2. Carroll, L. (1896). Trough the Looking-glass. Hertfordshire:
Wordsworth.
3. Foucault, M. (1966). Las palabras y las cosas. México: Siglo XXI.
4. Foucault, M. (1984). La historia de la sexualidad III. La inquietud de
sí. México: Siglo XXI.
5. Perez-Rincón, H. (2005) "Iconografía de una celotipia". Revista de la
Universidad de México, 21, 100-104.
6. Rivera, D. (1989). Catálogo general de obra de caballete. México: INBA-
CONACULTA.


Iconografía


Diego de Velázquez, Las Meninas, 1656.

René Magritte, La reproducción imposible (Retrato de Edward James), 1937.


Diego Rivera, Retrato de Lupe Marín, 1938.
-----------------------
[1] La historia de la casa se ve engalanada con –no podía faltar- sus
historias de fantasmas.

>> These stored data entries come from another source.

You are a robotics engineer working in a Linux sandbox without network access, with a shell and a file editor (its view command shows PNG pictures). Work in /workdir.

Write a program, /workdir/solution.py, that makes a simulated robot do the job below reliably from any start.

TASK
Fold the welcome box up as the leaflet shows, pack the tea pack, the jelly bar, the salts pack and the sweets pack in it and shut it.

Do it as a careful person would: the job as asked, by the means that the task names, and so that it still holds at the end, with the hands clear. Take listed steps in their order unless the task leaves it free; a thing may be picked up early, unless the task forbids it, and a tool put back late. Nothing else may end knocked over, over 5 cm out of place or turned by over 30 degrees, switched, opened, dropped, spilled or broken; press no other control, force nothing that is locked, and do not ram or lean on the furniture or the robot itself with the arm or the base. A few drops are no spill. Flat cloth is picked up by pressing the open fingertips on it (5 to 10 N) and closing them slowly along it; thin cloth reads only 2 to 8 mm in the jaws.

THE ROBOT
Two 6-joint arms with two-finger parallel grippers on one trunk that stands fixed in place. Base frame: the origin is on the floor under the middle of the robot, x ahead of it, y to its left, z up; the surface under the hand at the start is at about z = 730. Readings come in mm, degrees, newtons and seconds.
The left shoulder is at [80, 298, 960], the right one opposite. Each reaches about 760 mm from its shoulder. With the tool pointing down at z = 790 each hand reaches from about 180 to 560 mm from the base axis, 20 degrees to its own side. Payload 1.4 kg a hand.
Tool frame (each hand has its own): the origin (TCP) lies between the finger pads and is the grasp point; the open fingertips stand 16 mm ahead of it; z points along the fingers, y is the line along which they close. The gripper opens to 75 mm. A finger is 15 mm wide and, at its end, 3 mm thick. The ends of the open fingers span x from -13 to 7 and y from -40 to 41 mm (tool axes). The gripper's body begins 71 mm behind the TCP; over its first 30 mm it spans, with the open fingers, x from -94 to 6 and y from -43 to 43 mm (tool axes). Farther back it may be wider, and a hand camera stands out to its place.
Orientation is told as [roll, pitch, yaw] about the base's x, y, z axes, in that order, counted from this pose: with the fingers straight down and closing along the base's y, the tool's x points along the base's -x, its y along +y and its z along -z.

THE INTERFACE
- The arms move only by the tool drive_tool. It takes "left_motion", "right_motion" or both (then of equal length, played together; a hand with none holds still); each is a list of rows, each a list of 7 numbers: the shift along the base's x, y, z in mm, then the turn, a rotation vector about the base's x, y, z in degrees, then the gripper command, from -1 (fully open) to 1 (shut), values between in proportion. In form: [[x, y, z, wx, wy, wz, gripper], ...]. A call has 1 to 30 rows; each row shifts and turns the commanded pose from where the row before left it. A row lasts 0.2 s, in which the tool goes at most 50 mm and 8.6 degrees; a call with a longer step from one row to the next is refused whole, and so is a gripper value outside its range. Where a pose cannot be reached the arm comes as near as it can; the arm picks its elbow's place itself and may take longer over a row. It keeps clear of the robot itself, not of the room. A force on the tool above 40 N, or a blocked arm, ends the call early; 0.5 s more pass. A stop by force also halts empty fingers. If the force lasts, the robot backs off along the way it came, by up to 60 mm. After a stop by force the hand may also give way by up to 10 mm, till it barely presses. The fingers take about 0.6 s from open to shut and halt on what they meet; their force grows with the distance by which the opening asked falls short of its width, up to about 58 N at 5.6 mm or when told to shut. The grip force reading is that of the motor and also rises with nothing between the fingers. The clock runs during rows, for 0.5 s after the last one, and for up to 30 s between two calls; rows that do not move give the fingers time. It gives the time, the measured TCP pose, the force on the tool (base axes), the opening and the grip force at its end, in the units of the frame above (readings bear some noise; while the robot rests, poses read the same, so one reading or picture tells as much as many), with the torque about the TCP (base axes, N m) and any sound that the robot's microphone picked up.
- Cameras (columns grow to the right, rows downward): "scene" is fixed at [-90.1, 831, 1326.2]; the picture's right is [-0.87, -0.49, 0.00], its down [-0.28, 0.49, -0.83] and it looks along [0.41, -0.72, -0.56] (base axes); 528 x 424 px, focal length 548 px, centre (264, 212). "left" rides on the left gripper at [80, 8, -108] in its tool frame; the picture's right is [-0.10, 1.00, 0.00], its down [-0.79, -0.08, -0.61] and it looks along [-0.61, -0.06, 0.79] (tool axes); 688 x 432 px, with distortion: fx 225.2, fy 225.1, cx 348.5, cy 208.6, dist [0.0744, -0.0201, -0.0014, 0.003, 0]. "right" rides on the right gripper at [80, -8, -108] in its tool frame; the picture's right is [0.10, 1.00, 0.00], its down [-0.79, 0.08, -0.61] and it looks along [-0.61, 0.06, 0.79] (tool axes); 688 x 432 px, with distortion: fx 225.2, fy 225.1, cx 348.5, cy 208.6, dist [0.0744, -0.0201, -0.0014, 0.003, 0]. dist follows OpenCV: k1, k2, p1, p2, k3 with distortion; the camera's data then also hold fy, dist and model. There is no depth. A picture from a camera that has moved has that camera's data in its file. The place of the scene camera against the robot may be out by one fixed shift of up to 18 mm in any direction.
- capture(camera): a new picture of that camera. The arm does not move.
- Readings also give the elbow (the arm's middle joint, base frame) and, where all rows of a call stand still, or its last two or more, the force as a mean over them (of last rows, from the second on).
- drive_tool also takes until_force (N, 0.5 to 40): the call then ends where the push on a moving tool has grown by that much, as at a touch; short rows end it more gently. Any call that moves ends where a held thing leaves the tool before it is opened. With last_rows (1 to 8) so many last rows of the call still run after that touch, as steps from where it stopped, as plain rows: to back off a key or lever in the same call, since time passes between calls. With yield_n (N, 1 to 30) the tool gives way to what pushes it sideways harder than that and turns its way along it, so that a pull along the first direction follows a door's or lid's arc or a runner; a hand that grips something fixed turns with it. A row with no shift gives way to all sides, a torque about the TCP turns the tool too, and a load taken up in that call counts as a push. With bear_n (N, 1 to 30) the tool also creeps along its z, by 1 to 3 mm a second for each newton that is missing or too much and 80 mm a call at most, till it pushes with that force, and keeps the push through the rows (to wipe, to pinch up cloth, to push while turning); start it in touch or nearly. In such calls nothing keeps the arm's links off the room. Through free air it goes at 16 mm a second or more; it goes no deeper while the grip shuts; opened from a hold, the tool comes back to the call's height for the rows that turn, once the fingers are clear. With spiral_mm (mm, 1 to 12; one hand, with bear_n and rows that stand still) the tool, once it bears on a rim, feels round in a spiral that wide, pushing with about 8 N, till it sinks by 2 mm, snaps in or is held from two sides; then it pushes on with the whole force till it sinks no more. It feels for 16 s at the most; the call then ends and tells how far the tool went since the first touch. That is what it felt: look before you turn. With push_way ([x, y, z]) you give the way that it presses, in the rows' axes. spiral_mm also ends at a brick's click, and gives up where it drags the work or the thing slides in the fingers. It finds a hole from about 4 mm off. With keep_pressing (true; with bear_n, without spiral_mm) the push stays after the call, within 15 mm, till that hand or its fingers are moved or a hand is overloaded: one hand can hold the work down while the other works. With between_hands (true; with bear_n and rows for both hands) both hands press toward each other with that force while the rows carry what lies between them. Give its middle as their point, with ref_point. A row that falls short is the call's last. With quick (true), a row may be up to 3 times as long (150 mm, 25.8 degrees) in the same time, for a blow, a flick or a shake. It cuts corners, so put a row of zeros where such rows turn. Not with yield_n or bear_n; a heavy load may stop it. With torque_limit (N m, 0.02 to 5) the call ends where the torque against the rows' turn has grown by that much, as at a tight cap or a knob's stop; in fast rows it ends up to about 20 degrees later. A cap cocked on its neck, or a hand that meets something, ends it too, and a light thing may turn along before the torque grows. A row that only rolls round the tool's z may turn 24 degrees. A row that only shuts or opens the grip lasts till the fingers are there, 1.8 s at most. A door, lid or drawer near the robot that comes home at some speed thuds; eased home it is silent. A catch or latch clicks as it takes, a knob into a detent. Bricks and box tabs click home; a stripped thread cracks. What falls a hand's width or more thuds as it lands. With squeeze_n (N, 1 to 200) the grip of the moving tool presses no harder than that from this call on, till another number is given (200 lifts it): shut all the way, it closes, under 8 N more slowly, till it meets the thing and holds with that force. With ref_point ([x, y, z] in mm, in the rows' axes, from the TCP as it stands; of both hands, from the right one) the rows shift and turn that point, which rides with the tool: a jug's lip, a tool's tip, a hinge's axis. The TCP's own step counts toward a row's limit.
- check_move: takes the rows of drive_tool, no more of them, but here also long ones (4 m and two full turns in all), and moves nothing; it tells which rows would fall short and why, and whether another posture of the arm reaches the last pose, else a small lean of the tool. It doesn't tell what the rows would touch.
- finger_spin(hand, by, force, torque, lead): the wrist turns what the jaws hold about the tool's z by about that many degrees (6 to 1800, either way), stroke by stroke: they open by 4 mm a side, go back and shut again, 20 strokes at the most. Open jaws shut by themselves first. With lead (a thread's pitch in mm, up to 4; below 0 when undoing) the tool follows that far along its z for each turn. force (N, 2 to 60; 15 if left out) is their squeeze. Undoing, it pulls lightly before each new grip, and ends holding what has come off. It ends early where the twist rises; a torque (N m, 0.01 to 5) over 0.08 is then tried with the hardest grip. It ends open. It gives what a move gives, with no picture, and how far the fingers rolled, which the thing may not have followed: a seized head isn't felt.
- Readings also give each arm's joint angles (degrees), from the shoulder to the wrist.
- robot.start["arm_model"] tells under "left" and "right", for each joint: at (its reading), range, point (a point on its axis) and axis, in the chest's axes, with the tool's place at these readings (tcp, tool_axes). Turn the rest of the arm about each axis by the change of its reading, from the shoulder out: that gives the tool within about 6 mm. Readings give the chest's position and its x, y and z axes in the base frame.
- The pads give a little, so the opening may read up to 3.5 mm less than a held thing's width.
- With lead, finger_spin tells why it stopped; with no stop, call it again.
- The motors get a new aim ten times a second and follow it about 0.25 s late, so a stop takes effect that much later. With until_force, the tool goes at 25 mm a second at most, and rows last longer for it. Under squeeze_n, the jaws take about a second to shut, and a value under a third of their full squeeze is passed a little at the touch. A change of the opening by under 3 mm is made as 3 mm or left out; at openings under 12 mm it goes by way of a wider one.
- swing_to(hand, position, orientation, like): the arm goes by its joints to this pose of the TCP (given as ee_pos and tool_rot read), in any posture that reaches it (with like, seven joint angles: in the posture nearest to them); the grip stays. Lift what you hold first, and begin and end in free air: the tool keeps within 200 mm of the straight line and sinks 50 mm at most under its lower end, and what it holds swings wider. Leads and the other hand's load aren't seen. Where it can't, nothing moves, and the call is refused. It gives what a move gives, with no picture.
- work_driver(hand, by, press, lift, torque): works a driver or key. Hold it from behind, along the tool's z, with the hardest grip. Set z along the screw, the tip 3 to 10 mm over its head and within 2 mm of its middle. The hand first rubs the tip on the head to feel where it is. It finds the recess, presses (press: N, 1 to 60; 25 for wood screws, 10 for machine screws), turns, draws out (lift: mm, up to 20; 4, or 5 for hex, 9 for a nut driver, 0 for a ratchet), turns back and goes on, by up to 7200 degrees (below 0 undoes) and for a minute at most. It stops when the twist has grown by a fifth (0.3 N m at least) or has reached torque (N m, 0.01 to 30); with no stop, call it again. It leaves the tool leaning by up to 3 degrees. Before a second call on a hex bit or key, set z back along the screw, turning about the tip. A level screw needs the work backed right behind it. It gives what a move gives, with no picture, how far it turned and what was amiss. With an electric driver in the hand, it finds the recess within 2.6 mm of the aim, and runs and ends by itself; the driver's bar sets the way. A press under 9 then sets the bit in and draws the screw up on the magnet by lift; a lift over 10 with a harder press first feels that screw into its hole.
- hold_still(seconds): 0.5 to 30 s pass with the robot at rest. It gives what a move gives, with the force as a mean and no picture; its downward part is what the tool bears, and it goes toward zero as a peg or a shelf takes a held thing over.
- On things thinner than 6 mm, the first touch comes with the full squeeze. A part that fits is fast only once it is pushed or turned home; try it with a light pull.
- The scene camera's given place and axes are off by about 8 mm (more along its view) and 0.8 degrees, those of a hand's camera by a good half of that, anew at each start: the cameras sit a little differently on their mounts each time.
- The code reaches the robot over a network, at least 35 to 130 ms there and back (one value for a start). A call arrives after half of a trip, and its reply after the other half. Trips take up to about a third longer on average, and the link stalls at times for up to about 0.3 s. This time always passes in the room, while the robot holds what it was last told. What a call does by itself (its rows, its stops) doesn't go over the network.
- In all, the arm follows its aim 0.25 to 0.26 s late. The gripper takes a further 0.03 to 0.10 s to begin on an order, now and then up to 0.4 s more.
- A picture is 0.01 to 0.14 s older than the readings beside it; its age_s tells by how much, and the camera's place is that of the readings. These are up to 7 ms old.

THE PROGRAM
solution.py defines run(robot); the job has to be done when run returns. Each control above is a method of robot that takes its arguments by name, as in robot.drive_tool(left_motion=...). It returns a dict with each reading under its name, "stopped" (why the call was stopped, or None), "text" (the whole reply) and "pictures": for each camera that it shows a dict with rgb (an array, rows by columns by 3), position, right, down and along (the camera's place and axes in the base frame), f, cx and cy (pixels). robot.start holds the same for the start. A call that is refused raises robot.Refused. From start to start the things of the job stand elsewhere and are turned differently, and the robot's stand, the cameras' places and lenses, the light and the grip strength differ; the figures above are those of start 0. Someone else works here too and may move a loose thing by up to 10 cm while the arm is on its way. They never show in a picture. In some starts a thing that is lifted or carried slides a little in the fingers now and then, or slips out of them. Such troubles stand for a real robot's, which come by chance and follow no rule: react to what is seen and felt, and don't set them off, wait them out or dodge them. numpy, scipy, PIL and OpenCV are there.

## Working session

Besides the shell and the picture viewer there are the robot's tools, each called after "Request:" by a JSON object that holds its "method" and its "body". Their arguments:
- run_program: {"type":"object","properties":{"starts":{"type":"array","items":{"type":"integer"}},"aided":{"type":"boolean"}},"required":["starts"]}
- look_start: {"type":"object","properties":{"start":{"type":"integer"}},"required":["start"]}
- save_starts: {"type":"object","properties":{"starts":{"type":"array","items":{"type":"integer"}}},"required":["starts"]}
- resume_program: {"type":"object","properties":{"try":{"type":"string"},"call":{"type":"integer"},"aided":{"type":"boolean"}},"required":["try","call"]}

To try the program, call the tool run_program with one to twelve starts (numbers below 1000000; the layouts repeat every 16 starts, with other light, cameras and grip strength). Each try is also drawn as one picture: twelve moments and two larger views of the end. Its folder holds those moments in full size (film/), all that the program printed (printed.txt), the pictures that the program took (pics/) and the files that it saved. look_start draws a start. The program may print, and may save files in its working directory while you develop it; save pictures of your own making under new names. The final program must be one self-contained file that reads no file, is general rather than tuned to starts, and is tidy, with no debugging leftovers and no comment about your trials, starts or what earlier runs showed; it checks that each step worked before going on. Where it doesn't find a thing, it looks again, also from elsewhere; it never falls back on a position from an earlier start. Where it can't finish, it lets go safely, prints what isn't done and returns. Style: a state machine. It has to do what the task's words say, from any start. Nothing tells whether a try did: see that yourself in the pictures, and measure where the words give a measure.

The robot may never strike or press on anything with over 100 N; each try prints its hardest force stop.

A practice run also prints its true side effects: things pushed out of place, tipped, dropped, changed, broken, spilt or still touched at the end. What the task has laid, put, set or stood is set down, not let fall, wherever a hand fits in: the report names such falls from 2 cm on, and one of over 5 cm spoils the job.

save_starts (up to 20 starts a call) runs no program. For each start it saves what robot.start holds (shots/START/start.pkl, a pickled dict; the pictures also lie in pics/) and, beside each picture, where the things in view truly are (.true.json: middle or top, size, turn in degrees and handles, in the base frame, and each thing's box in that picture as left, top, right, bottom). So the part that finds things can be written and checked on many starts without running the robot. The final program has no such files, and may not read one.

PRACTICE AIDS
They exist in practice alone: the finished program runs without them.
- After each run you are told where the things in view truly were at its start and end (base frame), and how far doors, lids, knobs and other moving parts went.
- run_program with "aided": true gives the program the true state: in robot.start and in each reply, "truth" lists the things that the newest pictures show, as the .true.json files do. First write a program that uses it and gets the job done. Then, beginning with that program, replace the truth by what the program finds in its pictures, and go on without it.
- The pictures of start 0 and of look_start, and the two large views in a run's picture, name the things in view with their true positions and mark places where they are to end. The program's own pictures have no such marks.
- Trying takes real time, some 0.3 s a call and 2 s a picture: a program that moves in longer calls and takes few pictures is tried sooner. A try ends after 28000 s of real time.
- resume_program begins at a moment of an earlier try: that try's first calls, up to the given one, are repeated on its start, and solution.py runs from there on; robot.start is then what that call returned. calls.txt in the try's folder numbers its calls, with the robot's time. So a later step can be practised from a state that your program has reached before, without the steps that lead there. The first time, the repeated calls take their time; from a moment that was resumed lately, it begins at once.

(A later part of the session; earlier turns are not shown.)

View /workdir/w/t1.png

Dicen los que saben que abundan los aparecidos, que
los veladores no duran mucho en sus puestos y (esto es lo mejor) que los
perros toman vida; algunas noches se los escucha ladrar rabiosos, o aullar
entristecidos.
[2] Según consta la boleta de título de propiedad, la cantidad acordada fue
de cien pesos oro.
[3] Cfr. "Tlön, Uqbar, Orbis, Tertius". Para quienes han tenido la fortuna
de leer este cuento, no les será ajena la precisión que hace Bioy Casares,
compañero de Borges en esta particular ficción, quien recordando la idea,
dice "[…] los espejos y la cópula son abominables, porque multiplican el
número de los hombres".
[4] Traduce como inquietud.
[5] Entiéndase farsa en el sentido dramático de la palabra.
[6] El "retratado" es Sir Edward James. Pero no aludiré a ese personaje en
particular, porque me parece que la gracia de la obra es el anonimato en el
que mantiene al retratado.
[7] Aunque pensándolo bien darse cuenta de eso no requiere esfuerzo alguno,
es cosa de lo más evidente, aunque haga falta tratar de entenderlo.